The method steps in embodiments of this application may be implemented in hardware, or may be implemented in software instructions that may be executed by the processor. The software instructions may include a corresponding software module. The software module may be stored in a random access memory, a flash memory, a read-only memory, a programmable read-only memory, an erasable programmable read-only memory, an electrically erasable programmable read-only memory, a register, a hard disk, a removable hard disk, a CD-ROM, or any other form of storage medium well-known in the art. For example, a storage medium is coupled to a processor, so that the processor can read information from the storage medium and write information into the storage medium. The storage medium may alternatively be a component of the processor. The processor and the storage medium may be located in an ASIC. In addition, the ASIC may be located in a base station or a terminal. The processor and the storage medium may alternatively exist in the base station or the terminal as discrete components.

All or some of the foregoing embodiments may be implemented by using software, hardware, firmware, or any combination thereof. When the software is used for the implementation, all or a part of the embodiments may be implemented in a form of a computer program product. The computer program product includes one or more computer programs or instructions.

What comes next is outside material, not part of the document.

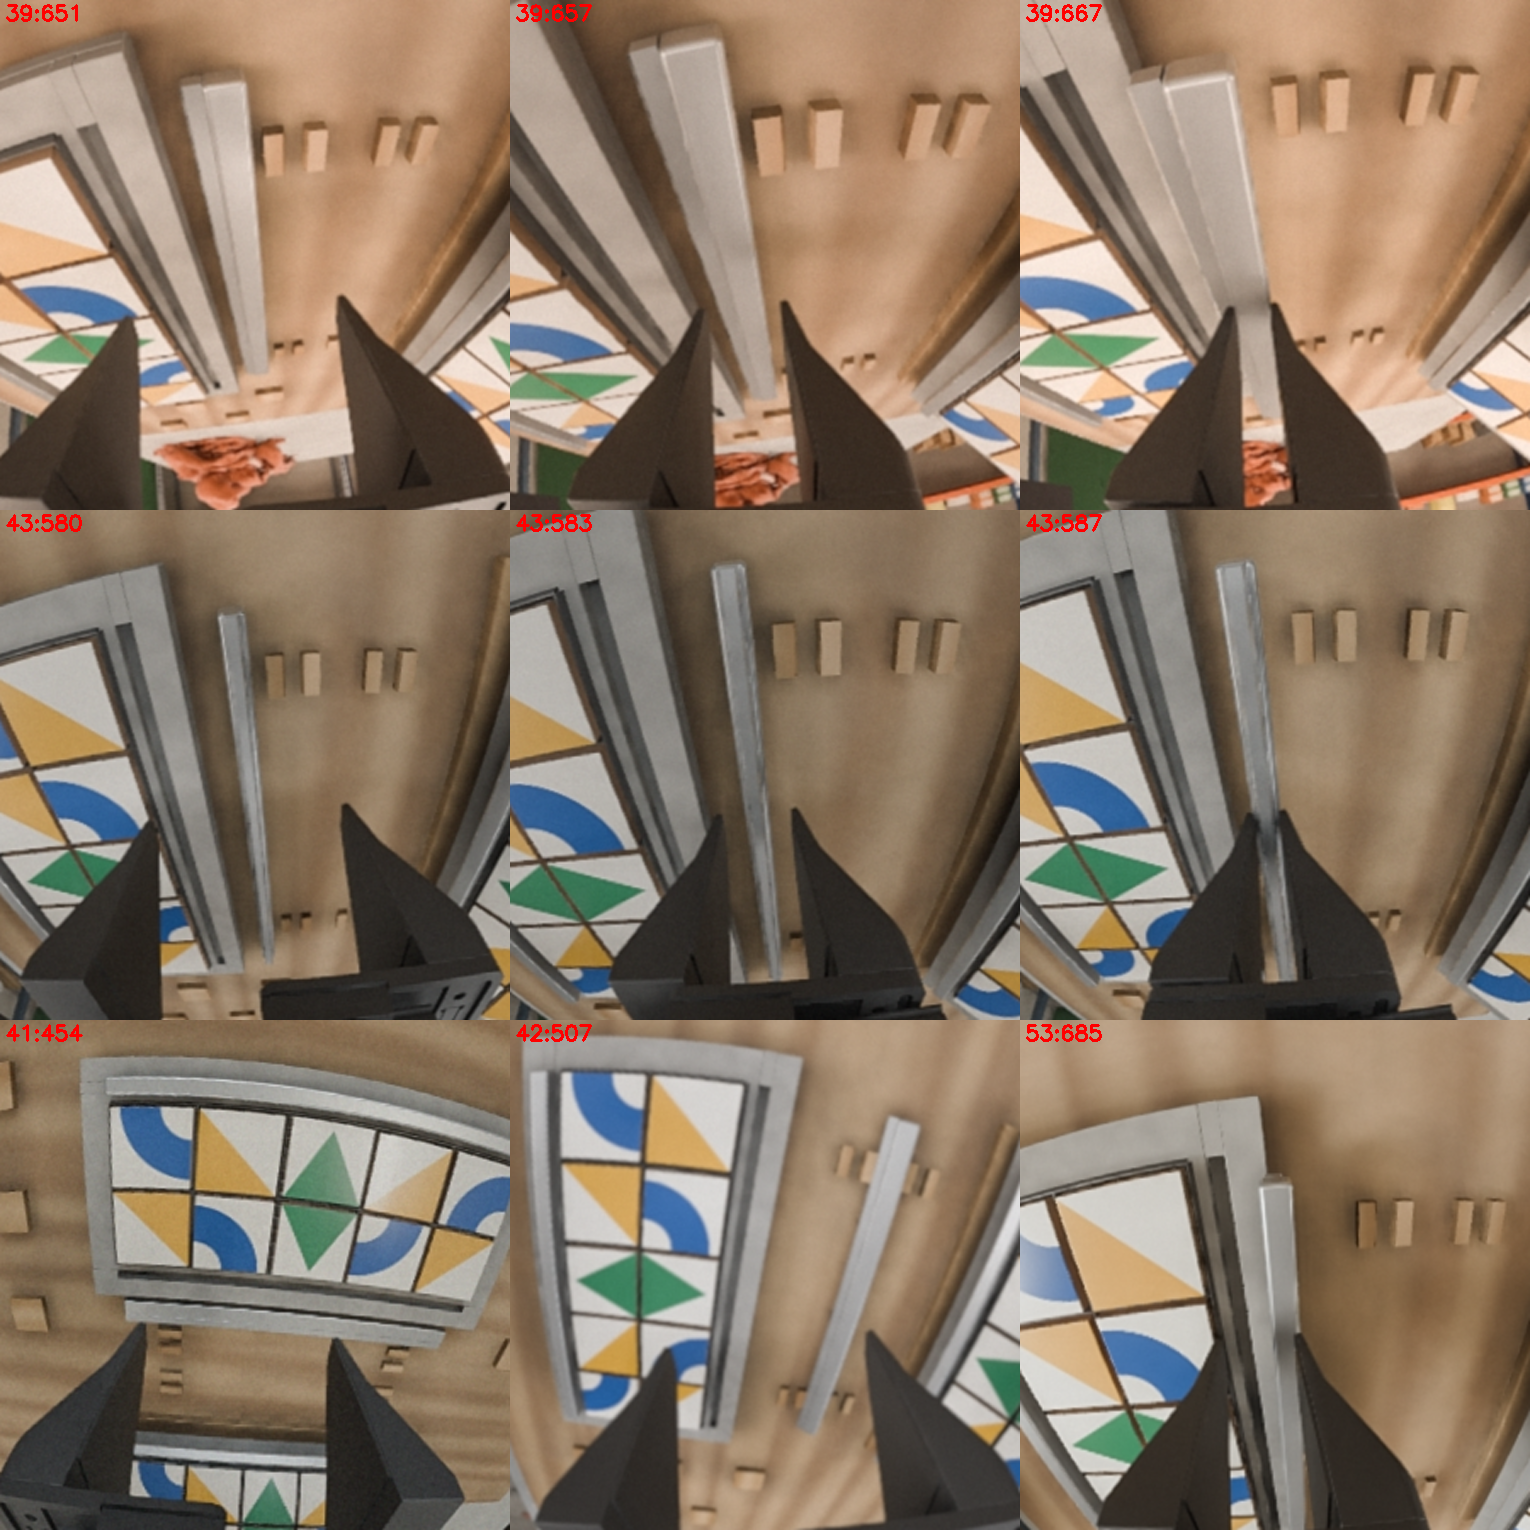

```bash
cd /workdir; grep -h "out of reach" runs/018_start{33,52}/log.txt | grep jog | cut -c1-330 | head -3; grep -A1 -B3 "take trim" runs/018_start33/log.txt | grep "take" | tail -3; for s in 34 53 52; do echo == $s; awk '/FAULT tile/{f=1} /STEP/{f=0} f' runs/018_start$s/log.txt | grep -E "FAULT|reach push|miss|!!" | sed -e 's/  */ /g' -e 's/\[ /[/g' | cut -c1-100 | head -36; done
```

When the computer programs or the instructions are loaded and executed on a computer, the procedures or functions in embodiments of this application are all or partially executed. The computer may be a general-purpose computer, a dedicated computer, a computer network, a base station, user equipment, or another programmable apparatus. The computer programs or the instructions may be stored in a computer-readable storage medium, or may be transmitted from a computer-readable storage medium to another computer-readable storage medium. For example, the computer programs or the instructions may be transmitted from a website, computer, server, or data center to another website, computer, server, or data center in a wired or wireless manner. The computer-readable storage medium may be any usable medium that can be accessed by the computer, or a data storage device, for example, a server or a data center, integrating one or more usable media. The usable medium may be a magnetic medium, for example, a floppy disk, a hard disk drive, or a magnetic tape; may be an optical medium, for example, a digital video disc; or may be a semiconductor medium, for example, a solid-state drive. The computer-readable storage medium may be a volatile or non-volatile storage medium, or may include two types of storage media: a volatile storage medium and a non-volatile storage medium.

In various embodiments of this application, unless otherwise stated or there is a logic conflict, terms and/or descriptions of different embodiments are consistent and may be mutually referenced, and technical features in different embodiments may be combined based on an internal logical relationship thereof, to form a new embodiment.

Depending on whether optional is used in this specification: In this application, “at least one” means one or more, and “a plurality of” means two or more. “And/or” describes an association relationship between associated objects and represents that three relationships may exist. For example, A and/or B may represent the following three cases: Only A exists, both A and B exist, and only B exists, where A and B may be singular or plural. In the text descriptions of this application, the character “/” represents an “or” relationship between the associated objects. In a formula in this application, the character “/” represents a “division” relationship between the associated objects. “Including at least one of A, B, and C” may represent: including A; including B; including C; including A and B; including A and C; including B and C; and including A, B, and C.

It may be understood that various numbers in embodiments of this application are merely used for differentiation for ease of description, and are not used to limit the scope of embodiments of this application. Sequence numbers of the foregoing processes do not mean an execution sequence, and the execution sequence of the processes should be determined based on functions and internal logic of the processes.